I'd think a regex is going to be kind of brittle for this kind of thing. If your version of .NET has extension methods and you'd like a cleaner syntax that scales you might introduce an extension method like this:
public static class StringExtensions
{
public static string ReplaceMany(this string s, Dictionary<string, string> replacements)
{
var sb = new StringBuilder(s);
foreach (var replacement in replacements)
{
sb = sb.Replace(replacement.Key, replacement.Value);
}
return sb.ToString();
}
}
So now you build up your dictionary of replacements...

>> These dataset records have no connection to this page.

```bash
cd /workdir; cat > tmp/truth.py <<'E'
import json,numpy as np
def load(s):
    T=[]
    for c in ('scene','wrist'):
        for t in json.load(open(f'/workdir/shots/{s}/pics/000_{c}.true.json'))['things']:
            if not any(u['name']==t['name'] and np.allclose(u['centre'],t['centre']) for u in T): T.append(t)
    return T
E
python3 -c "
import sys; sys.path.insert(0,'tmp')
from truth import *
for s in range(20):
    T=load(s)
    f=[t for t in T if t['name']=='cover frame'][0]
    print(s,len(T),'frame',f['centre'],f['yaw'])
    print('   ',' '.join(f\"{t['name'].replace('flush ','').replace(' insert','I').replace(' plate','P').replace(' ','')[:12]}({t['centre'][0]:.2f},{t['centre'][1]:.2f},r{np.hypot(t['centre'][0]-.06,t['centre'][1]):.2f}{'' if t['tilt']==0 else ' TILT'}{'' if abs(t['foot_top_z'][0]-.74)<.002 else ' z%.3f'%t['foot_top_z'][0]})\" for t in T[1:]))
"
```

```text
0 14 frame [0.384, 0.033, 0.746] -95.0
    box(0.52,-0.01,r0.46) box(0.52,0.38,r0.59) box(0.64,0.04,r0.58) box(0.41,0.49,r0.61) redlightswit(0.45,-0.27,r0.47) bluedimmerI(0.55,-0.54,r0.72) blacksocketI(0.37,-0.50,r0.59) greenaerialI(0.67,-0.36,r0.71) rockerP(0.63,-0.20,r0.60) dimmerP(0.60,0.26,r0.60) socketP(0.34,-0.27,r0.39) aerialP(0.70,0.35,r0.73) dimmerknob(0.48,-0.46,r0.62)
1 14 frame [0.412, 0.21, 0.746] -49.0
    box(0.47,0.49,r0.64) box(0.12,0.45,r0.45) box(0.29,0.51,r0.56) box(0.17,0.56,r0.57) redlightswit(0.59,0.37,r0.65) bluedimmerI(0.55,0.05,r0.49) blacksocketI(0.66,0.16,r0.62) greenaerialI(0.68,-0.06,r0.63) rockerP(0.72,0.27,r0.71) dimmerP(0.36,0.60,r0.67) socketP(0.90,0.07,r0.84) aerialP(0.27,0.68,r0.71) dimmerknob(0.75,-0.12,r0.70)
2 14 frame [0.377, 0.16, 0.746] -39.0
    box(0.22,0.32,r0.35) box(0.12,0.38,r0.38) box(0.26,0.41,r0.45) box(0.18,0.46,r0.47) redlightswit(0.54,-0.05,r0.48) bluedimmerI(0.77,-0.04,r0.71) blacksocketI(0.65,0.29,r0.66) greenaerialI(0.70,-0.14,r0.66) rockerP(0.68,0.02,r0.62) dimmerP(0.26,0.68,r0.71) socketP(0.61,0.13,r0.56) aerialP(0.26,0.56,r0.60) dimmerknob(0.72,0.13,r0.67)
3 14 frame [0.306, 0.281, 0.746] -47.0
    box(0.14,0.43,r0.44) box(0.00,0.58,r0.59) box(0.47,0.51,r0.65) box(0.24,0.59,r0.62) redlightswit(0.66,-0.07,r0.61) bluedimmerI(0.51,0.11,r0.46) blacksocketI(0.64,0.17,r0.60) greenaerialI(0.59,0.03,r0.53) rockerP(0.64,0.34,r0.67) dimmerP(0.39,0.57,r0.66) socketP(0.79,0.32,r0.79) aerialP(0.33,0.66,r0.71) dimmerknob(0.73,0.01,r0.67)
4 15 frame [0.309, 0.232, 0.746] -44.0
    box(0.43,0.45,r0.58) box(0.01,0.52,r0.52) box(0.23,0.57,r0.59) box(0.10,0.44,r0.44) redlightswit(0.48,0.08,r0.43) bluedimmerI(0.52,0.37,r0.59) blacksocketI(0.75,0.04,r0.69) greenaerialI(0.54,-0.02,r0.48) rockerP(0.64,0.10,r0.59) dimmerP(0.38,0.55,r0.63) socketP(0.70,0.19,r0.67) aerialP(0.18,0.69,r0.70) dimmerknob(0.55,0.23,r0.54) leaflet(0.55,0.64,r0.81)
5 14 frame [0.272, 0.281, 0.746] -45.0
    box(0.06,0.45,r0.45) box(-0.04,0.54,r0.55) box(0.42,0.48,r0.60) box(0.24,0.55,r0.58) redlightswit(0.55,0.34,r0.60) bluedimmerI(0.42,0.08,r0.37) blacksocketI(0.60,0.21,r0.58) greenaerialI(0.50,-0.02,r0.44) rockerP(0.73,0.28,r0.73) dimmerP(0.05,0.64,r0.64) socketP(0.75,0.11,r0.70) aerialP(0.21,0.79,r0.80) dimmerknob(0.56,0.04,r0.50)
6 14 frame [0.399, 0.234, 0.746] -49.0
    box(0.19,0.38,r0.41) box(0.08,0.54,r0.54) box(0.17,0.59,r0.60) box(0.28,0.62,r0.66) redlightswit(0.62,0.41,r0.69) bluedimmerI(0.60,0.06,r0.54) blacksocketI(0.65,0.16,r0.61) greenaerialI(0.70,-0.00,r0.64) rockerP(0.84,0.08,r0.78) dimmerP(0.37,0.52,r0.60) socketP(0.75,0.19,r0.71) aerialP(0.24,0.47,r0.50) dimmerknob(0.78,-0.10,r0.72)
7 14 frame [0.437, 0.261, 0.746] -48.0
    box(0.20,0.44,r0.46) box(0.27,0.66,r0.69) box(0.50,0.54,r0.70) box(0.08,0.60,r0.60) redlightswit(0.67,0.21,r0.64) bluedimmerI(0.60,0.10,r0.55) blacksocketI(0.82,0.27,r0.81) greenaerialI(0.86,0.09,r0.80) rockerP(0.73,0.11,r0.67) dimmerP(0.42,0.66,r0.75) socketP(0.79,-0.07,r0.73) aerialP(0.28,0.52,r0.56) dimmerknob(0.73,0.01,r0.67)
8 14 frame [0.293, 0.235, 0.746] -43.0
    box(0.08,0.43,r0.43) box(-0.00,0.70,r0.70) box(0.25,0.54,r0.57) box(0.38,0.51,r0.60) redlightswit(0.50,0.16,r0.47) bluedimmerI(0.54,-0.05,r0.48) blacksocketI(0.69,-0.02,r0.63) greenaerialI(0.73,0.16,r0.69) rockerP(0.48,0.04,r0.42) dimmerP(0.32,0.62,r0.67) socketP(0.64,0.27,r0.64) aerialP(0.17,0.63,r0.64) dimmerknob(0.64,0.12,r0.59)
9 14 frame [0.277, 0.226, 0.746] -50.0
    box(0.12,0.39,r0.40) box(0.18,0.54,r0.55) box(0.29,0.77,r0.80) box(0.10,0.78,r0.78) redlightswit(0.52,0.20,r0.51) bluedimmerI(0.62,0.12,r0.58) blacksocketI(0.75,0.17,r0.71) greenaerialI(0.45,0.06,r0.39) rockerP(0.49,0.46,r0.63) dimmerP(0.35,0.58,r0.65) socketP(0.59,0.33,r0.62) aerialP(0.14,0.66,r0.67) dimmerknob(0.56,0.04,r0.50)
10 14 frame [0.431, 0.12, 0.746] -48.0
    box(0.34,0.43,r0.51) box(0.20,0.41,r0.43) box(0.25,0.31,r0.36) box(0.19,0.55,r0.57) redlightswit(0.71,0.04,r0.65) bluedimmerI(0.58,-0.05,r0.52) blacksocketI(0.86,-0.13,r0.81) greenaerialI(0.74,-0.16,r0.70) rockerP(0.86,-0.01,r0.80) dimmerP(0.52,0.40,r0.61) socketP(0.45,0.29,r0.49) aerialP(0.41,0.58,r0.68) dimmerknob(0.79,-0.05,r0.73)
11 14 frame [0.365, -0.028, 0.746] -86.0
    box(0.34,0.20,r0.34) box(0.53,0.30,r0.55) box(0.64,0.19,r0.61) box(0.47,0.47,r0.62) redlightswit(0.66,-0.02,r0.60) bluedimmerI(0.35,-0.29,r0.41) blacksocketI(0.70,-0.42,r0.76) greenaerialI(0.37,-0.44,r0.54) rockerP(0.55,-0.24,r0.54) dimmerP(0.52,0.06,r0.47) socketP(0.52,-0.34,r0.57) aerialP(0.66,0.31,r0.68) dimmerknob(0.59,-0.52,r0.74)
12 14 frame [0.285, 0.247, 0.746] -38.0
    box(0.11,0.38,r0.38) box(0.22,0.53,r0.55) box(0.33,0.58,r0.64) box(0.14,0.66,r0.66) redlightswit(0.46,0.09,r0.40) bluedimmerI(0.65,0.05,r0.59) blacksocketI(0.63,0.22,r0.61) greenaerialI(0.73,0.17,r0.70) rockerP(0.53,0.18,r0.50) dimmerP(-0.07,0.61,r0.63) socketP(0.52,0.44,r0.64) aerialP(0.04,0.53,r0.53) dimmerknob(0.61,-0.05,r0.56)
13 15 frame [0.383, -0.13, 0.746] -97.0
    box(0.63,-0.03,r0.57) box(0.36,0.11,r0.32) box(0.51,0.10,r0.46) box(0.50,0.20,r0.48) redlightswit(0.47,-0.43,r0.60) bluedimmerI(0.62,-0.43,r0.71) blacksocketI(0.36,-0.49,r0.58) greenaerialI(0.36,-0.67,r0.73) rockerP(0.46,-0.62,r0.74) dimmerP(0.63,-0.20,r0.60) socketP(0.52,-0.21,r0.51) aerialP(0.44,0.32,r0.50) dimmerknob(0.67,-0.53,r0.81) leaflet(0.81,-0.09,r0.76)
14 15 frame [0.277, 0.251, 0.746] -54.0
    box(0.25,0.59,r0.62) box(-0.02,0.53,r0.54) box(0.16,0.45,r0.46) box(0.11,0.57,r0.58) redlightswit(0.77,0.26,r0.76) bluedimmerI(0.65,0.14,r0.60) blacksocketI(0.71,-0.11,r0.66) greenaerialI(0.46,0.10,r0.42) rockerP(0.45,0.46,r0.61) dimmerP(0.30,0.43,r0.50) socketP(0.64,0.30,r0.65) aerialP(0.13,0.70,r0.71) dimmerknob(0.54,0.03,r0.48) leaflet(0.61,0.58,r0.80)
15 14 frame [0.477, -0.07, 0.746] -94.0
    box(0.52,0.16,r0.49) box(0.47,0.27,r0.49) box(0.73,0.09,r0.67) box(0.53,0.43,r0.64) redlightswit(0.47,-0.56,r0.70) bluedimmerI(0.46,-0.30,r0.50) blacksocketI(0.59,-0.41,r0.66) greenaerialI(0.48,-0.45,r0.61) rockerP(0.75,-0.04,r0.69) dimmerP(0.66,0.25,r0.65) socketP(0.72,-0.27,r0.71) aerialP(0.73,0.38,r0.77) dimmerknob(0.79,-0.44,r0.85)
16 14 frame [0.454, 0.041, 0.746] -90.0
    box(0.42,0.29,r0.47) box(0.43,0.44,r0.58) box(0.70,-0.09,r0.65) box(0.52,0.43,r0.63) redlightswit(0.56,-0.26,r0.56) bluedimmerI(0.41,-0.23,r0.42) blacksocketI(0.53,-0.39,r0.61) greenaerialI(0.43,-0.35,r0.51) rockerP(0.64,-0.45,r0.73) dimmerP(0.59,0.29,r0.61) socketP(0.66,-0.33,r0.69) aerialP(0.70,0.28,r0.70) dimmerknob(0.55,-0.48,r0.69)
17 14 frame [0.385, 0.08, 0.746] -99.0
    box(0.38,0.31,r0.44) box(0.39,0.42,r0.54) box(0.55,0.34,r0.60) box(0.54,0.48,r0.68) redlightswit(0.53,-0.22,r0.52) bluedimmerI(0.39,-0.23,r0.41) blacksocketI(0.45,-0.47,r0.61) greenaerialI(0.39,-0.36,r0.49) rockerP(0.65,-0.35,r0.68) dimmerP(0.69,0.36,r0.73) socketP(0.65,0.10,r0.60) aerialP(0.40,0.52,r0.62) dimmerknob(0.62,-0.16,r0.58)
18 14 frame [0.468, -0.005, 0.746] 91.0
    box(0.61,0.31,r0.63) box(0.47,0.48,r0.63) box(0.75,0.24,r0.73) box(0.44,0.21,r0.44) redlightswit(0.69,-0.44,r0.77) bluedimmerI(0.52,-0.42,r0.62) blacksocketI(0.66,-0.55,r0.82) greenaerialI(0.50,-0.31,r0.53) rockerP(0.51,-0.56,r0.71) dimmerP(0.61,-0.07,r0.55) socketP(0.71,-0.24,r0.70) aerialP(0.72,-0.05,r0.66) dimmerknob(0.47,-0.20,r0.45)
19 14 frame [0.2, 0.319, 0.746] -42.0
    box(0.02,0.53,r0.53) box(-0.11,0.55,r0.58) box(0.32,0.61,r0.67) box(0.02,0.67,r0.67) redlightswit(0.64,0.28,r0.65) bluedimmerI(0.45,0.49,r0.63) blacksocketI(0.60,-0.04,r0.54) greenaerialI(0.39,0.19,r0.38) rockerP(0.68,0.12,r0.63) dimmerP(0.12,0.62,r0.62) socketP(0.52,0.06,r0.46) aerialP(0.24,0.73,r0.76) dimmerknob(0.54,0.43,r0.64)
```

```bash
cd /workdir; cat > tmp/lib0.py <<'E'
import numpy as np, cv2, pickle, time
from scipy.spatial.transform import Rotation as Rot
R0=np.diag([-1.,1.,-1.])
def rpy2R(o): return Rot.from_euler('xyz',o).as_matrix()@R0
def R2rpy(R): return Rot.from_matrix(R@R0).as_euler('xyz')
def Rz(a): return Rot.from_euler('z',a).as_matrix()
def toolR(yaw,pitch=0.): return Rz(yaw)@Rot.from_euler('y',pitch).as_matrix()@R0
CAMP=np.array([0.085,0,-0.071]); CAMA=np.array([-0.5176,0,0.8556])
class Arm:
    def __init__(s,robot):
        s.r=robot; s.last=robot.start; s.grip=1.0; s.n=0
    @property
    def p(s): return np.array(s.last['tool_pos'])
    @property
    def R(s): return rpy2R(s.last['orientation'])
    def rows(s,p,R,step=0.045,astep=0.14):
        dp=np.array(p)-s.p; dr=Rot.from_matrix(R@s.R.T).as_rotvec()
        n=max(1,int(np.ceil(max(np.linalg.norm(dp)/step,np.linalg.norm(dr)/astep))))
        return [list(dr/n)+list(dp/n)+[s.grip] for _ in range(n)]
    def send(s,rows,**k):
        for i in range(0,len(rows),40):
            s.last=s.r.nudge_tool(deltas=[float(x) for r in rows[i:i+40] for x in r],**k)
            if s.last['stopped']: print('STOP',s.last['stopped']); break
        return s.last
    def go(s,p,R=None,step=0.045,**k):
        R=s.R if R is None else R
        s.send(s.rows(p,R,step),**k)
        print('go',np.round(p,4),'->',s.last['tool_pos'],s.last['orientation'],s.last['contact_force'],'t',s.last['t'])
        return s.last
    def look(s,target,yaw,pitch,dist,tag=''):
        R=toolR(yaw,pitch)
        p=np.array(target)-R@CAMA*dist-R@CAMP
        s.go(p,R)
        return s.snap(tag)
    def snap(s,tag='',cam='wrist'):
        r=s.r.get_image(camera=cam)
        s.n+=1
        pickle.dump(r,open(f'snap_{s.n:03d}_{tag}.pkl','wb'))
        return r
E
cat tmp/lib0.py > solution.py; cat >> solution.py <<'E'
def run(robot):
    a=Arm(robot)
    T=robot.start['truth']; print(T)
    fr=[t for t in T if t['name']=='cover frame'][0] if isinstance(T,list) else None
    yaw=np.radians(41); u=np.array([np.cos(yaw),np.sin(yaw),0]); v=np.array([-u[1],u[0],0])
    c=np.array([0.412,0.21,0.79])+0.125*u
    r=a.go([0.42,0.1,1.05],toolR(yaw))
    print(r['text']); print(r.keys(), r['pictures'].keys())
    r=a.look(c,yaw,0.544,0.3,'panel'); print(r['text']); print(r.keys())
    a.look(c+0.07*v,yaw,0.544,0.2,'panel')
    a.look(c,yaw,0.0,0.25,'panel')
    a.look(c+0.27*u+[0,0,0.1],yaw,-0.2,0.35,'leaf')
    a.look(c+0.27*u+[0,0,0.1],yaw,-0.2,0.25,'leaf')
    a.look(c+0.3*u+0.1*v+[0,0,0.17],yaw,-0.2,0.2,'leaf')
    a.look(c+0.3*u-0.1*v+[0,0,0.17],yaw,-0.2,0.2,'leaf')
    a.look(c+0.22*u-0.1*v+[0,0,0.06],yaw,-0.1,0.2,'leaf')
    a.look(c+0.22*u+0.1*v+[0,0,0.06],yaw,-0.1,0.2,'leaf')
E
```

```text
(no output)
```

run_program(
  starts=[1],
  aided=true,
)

var replacements = new Dictionary<string, string> { {"(", "-"}, {")", ""} };
And call ReplaceMany:
var result = "foobar(baz2)".ReplaceMany(replacements); // result = foobar-baz2
If you really want to show your intent you can alias Dictionary<string,string>
to StringReplacements
:
//At the top
using StringReplacements = System.Collections.Generic.Dictionary<string,string>;
//In your function
var replacements = new StringReplacements() { {"(", "-"}, {")", ""} };
var result = "foobar(baz2)".ReplaceMany(replacements);
Might be overkill for only two replacements, but if you have many to make it'll be cleaner than .Replace().Replace().Replace().Replace()...
.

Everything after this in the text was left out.